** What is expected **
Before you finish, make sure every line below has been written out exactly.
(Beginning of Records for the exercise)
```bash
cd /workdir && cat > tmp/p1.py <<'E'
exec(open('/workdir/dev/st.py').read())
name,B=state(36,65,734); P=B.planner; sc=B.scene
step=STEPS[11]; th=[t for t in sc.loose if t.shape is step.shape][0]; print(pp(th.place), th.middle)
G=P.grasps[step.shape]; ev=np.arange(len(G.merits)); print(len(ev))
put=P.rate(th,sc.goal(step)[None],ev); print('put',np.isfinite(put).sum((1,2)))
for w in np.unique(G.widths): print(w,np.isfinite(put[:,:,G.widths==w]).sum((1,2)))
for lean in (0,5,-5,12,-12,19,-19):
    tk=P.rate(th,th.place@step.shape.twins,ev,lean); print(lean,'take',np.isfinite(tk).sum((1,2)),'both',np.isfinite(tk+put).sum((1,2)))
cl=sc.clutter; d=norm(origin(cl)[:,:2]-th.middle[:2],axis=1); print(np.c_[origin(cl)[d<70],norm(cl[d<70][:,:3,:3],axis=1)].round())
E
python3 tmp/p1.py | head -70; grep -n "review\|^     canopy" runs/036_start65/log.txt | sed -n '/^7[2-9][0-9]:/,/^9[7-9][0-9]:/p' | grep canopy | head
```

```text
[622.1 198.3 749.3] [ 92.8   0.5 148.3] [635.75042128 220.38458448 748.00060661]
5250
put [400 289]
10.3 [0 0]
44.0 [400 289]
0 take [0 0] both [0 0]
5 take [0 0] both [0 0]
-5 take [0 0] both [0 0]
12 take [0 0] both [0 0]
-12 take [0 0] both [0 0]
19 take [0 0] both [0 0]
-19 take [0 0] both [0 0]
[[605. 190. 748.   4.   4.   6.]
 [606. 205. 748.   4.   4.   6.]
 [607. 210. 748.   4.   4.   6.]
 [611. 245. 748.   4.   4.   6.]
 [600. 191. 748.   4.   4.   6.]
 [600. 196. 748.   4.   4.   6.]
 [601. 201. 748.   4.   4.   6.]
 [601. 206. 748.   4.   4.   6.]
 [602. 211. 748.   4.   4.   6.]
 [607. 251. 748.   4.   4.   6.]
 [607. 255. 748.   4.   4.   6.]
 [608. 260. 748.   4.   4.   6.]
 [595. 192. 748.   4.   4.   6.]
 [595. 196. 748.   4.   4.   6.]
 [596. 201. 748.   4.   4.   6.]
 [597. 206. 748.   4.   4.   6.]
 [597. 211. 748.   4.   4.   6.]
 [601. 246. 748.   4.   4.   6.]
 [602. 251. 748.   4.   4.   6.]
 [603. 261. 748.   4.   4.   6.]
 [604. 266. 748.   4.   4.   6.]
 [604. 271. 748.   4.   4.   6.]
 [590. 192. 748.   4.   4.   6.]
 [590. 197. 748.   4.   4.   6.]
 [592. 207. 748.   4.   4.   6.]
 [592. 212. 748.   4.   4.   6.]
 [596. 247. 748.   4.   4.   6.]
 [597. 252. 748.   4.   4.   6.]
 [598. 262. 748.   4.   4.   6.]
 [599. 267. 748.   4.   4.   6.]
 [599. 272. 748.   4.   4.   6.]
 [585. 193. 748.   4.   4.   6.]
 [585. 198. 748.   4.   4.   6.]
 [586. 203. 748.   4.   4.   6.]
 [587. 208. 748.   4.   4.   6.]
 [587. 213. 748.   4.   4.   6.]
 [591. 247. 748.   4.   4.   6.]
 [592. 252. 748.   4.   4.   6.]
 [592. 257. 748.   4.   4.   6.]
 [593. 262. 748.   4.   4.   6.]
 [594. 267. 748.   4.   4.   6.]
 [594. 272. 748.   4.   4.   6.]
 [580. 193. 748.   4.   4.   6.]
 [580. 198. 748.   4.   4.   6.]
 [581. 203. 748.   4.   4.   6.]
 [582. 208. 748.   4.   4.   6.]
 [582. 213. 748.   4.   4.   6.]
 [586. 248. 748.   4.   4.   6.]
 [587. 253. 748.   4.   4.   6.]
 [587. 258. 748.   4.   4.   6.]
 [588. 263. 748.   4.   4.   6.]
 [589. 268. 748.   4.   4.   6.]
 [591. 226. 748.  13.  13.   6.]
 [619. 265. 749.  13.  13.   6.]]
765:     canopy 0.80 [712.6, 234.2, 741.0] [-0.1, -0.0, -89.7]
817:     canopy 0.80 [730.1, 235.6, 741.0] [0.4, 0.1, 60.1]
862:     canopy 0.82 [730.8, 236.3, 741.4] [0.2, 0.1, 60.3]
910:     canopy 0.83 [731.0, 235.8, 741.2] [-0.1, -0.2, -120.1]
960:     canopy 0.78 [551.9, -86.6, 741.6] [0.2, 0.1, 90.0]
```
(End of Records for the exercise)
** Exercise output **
```bash
cd /workdir && cat > tmp/p1.py <<'E'
exec(open('/workdir/dev/st.py').read())
name,B=state(36,65,734); P=B.planner; sc=B.scene
step=STEPS[11]; th=[t for t in sc.loose if t.shape is step.shape][0]; print(pp(th.place), th.middle)
G=P.grasps[step.shape]; ev=np.arange(len(G.merits)); print(len(ev))
put=P.rate(th,sc.goal(step)[None],ev); print('put',np.isfinite(put).sum((1,2)))
for w in np.unique(G.widths): print(w,np.isfinite(put[:,:,G.widths==w]).sum((1,2)))
for lean in (0,5,-5,12,-12,19,-19):
    tk=P.rate(th,th.place@step.shape.twins,ev,lean); print(lean,'take',np.isfinite(tk).sum((1,2)),'both',np.isfinite(tk+put).sum((1,2)))
cl=sc.clutter; d=norm(origin(cl)[:,:2]-th.middle[:2],axis=1); print(np.c_[origin(cl)[d<70],norm(cl[d<70][:,:3,:3],axis=1)].round())
E
python3 tmp/p1.py | head -70; grep -n "review\|^     canopy" runs/036_start65/log.txt | sed -n '/^7[2-9][0-9]:/,/^9[7-9][0-9]:/p' | grep canopy | head
```

```text
[622.1 198.3 749.3] [ 92.8   0.5 148.3] [635.75042128 220.38458448 748.00060661]
5250
put [400 289]
10.3 [0 0]
44.0 [400 289]
0 take [0 0] both [0 0]
5 take [0 0] both [0 0]
-5 take [0 0] both [0 0]
12 take [0 0] both [0 0]
-12 take [0 0] both [0 0]
19 take [0 0] both [0 0]
-19 take [0 0] both [0 0]
[[605. 190. 748.   4.   4.   6.]
 [606. 205. 748.   4.   4.   6.]
 [607. 210. 748.   4.   4.   6.]
 [611. 245. 748.   4.   4.   6.]
 [600. 191. 748.   4.   4.   6.]
 [600. 196. 748.   4.   4.   6.]
 [601. 201. 748.   4.   4.   6.]
 [601. 206. 748.   4.   4.   6.]
 [602. 211. 748.   4.   4.   6.]
 [607. 251. 748.   4.   4.   6.]
 [607. 255. 748.   4.   4.   6.]
 [608. 260. 748.   4.   4.   6.]
 [595. 192. 748.   4.   4.   6.]
 [595. 196. 748.   4.   4.   6.]
 [596. 201. 748.   4.   4.   6.]
 [597. 206. 748.   4.   4.   6.]
 [597. 211. 748.   4.   4.   6.]
 [601. 246. 748.   4.   4.   6.]
 [602. 251. 748.   4.   4.   6.]
 [603. 261. 748.   4.   4.   6.]
 [604. 266. 748.   4.   4.   6.]
 [604. 271. 748.   4.   4.   6.]
 [590. 192. 748.   4.   4.   6.]
 [590. 197. 748.   4.   4.   6.]
 [592. 207. 748.   4.   4.   6.]
 [592. 212. 748.   4.   4.   6.]
 [596. 247. 748.   4.   4.   6.]
 [597. 252. 748.   4.   4.   6.]
 [598. 262. 748.   4.   4.   6.]
 [599. 267. 748.   4.   4.   6.]
 [599. 272. 748.   4.   4.   6.]
 [585. 193. 748.   4.   4.   6.]
 [585. 198. 748.   4.   4.   6.]
 [586. 203. 748.   4.   4.   6.]
 [587. 208. 748.   4.   4.   6.]
 [587. 213. 748.   4.   4.   6.]
 [591. 247. 748.   4.   4.   6.]
 [592. 252. 748.   4.   4.   6.]
 [592. 257. 748.   4.   4.   6.]
 [593. 262. 748.   4.   4.   6.]
 [594. 267. 748.   4.   4.   6.]
 [594. 272. 748.   4.   4.   6.]
 [580. 193. 748.   4.   4.   6.]
 [580. 198. 748.   4.   4.   6.]
 [581. 203. 748.   4.   4.   6.]
 [582. 208. 748.   4.   4.   6.]
 [582. 213. 748.   4.   4.   6.]
 [586. 248. 748.   4.   4.   6.]
 [587. 253. 748.   4.   4.   6.]
 [587. 258. 748.   4.   4.   6.]
 [588. 263. 748.   4.   4.   6.]
 [589. 268. 748.   4.   4.   6.]
 [591. 226. 748.  13.  13.   6.]
 [619. 265. 749.  13.  13.   6.]]
765:     canopy 0.80 [712.6, 234.2, 741.0] [-0.1, -0.0, -89.7]
817:     canopy 0.80 [730.1, 235.6, 741.0] [0.4, 0.1, 60.1]
862:     canopy 0.82 [730.8, 236.3, 741.4] [0.2, 0.1, 60.3]
910:     canopy 0.83 [731.0, 235.8, 741.2] [-0.1, -0.2, -120.1]
960:     canopy 0.78 [551.9, -86.6, 741.6] [0.2, 0.1, 90.0]
```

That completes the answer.